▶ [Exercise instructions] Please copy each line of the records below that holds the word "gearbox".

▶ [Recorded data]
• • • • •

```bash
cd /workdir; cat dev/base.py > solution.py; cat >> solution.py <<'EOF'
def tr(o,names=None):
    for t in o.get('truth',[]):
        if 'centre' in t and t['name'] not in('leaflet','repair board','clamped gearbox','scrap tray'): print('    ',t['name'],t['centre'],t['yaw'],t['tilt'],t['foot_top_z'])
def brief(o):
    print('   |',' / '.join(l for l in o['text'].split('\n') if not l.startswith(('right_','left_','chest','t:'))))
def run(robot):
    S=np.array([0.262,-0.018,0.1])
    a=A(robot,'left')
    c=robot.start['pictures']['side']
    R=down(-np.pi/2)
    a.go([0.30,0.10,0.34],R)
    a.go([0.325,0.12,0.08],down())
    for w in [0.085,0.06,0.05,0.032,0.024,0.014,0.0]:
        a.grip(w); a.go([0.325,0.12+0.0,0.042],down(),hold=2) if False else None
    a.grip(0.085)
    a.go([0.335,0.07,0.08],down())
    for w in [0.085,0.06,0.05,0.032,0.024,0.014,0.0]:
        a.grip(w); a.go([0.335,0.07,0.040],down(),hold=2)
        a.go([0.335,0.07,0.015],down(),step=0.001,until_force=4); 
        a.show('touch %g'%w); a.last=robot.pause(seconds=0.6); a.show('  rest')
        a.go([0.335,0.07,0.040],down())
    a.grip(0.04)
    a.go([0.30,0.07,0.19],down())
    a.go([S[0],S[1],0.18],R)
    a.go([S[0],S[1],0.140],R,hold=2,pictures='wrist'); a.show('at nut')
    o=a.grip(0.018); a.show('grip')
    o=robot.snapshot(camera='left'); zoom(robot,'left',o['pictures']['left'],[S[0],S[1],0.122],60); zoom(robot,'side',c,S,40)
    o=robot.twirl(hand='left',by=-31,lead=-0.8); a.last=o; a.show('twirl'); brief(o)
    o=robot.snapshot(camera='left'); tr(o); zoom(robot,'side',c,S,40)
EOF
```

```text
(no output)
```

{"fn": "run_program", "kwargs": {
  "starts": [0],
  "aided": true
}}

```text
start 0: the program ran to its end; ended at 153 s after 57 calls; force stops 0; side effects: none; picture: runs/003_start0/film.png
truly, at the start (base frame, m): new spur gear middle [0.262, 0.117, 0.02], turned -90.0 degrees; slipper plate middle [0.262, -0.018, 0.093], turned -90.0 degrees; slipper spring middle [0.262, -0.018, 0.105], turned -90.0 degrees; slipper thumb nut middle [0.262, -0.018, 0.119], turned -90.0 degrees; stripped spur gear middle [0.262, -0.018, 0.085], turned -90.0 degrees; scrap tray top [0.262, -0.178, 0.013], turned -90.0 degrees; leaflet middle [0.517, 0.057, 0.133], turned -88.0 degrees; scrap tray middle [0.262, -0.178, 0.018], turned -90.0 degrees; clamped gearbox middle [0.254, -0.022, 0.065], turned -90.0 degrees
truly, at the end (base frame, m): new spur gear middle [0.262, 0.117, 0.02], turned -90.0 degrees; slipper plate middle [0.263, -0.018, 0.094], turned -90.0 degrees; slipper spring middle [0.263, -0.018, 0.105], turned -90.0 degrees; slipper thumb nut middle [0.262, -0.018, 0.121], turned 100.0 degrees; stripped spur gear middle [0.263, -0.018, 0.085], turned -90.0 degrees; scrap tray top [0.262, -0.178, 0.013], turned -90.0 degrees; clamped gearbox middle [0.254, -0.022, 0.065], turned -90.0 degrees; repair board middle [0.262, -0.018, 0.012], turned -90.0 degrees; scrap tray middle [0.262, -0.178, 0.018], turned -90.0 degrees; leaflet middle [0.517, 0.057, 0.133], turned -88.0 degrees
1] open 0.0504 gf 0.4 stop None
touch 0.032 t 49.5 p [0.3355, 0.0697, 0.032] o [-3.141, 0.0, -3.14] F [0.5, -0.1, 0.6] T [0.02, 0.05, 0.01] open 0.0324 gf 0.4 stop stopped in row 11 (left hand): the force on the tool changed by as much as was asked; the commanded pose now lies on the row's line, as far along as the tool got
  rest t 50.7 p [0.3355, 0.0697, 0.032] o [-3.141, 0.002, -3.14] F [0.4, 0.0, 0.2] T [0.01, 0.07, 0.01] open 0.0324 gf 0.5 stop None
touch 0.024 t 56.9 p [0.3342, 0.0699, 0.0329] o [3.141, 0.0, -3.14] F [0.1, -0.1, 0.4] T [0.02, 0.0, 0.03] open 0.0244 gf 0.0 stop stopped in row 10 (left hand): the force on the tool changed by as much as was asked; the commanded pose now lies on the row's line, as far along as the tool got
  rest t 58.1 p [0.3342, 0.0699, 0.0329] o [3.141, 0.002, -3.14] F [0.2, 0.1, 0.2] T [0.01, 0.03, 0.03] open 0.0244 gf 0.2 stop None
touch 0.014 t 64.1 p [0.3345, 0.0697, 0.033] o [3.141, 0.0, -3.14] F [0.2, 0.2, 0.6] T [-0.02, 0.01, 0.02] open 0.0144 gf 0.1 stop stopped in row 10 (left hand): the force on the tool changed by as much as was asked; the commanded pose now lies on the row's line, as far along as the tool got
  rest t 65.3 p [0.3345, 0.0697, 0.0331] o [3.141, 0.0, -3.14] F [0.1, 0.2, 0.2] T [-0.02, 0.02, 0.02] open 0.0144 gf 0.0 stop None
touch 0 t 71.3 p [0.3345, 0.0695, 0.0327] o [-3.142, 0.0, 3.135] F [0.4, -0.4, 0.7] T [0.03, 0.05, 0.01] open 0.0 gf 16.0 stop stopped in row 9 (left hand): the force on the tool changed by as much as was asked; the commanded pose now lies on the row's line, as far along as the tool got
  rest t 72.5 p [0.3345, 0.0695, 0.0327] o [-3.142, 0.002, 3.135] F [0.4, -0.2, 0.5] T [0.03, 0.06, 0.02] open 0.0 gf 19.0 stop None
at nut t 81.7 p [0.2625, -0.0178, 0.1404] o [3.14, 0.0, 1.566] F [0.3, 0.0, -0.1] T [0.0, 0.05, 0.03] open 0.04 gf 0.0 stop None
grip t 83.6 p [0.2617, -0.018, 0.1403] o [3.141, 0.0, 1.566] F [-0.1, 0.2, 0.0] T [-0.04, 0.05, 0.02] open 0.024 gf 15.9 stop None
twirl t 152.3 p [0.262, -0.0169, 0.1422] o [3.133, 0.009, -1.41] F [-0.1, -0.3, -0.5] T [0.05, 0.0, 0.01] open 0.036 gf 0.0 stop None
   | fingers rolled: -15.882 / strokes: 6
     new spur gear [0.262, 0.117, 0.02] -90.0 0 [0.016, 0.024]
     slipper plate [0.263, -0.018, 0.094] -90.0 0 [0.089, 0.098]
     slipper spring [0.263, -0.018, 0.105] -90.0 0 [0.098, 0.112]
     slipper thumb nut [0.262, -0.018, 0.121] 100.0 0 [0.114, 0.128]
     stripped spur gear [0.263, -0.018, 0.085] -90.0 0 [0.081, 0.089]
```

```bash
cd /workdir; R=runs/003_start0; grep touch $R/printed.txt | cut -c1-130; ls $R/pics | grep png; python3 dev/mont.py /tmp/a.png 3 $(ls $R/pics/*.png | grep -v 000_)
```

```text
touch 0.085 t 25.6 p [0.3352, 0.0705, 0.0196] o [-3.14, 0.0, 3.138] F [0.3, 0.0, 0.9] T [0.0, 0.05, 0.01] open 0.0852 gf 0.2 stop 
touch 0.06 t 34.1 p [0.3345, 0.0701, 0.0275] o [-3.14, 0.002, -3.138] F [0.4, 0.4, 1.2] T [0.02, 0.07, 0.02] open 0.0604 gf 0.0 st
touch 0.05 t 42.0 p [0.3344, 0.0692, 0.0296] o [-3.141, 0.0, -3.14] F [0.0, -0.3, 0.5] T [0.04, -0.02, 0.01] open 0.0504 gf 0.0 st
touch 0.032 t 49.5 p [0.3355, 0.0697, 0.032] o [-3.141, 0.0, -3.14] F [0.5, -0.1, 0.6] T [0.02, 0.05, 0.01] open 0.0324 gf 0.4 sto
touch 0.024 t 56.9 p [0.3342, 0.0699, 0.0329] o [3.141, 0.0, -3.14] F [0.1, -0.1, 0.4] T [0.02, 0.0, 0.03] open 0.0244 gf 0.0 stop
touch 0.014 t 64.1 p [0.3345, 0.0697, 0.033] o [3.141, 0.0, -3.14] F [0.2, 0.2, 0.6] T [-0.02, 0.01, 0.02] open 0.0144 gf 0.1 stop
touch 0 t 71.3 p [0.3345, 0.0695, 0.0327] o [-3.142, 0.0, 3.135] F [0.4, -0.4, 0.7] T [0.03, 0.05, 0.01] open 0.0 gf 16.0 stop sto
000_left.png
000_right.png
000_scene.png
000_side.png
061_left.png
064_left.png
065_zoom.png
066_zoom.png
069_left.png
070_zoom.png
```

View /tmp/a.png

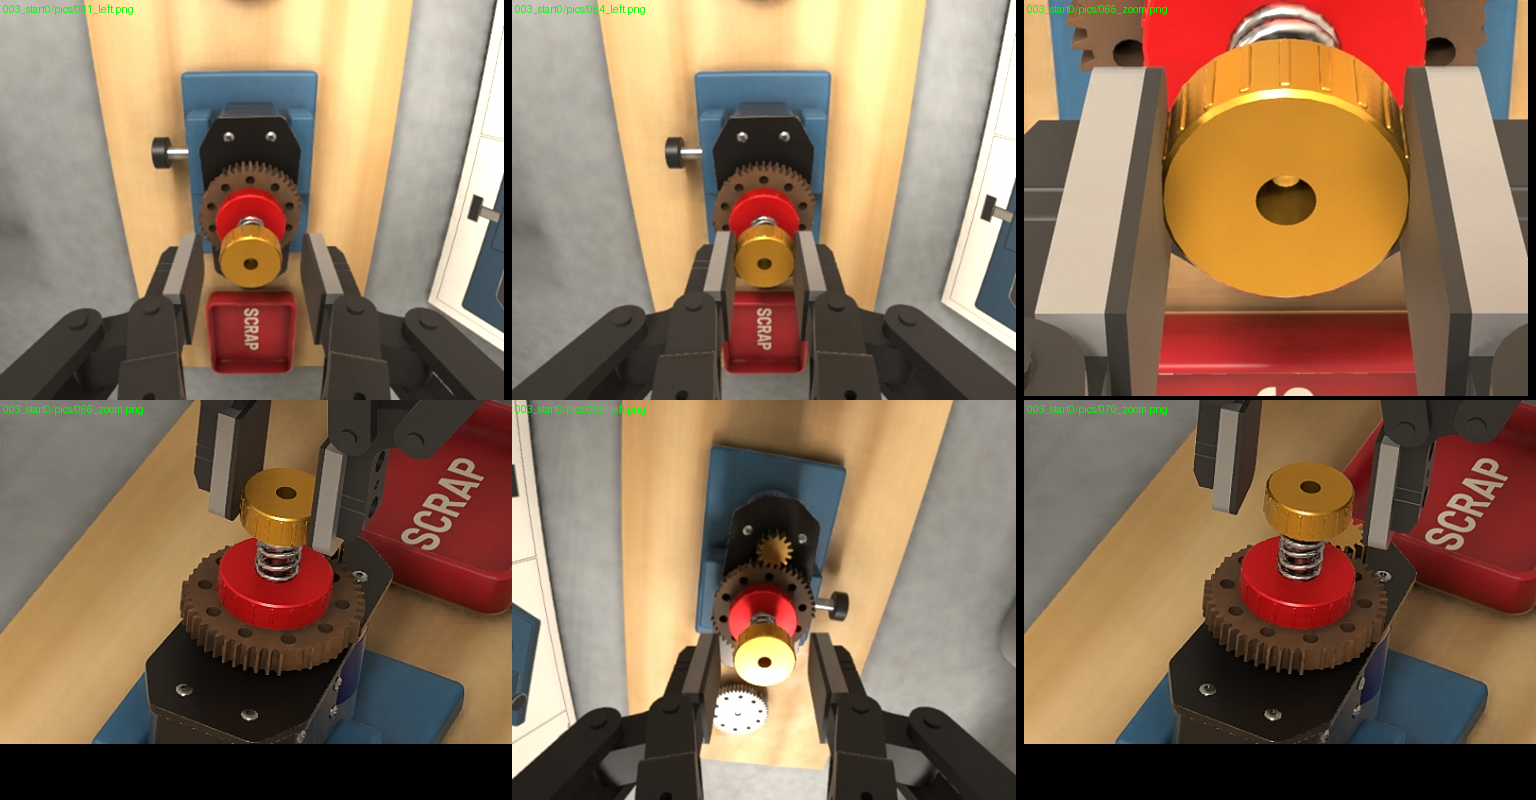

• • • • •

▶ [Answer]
        if 'centre' in t and t['name'] not in('leaflet','repair board','clamped gearbox','scrap tray'): print('    ',t['name'],t['centre'],t['yaw'],t['tilt'],t['foot_top_z'])
truly, at the start (base frame, m): new spur gear middle [0.262, 0.117, 0.02], turned -90.0 degrees; slipper plate middle [0.262, -0.018, 0.093], turned -90.0 degrees; slipper spring middle [0.262, -0.018, 0.105], turned -90.0 degrees; slipper thumb nut middle [0.262, -0.018, 0.119], turned -90.0 degrees; stripped spur gear middle [0.262, -0.018, 0.085], turned -90.0 degrees; scrap tray top [0.262, -0.178, 0.013], turned -90.0 degrees; leaflet middle [0.517, 0.057, 0.133], turned -88.0 degrees; scrap tray middle [0.262, -0.178, 0.018], turned -90.0 degrees; clamped gearbox middle [0.254, -0.022, 0.065], turned -90.0 degrees
truly, at the end (base frame, m): new spur gear middle [0.262, 0.117, 0.02], turned -90.0 degrees; slipper plate middle [0.263, -0.018, 0.094], turned -90.0 degrees; slipper spring middle [0.263, -0.018, 0.105], turned -90.0 degrees; slipper thumb nut middle [0.262, -0.018, 0.121], turned 100.0 degrees; stripped spur gear middle [0.263, -0.018, 0.085], turned -90.0 degrees; scrap tray top [0.262, -0.178, 0.013], turned -90.0 degrees; clamped gearbox middle [0.254, -0.022, 0.065], turned -90.0 degrees; repair board middle [0.262, -0.018, 0.012], turned -90.0 degrees; scrap tray middle [0.262, -0.178, 0.018], turned -90.0 degrees; leaflet middle [0.517, 0.057, 0.133], turned -88.0 degrees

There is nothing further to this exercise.